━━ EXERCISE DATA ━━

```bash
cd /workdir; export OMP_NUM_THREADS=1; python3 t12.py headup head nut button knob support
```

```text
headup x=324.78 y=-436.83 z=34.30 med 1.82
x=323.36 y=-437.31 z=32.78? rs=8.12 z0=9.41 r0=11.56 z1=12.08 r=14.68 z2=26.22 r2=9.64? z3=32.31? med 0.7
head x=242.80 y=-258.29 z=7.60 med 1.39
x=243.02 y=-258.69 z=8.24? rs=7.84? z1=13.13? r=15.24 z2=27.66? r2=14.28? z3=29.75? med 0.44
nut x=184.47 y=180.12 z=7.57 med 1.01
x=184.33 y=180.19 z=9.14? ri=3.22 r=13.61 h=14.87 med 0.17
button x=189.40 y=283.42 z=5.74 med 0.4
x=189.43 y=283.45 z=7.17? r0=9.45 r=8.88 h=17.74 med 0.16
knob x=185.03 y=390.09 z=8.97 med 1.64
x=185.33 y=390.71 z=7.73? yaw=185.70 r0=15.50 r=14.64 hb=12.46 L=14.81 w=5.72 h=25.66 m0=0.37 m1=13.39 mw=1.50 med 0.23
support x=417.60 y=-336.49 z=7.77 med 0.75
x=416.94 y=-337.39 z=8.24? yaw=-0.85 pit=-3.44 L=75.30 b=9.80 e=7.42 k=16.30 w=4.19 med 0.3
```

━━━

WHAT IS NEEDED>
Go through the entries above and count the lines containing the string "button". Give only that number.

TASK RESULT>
2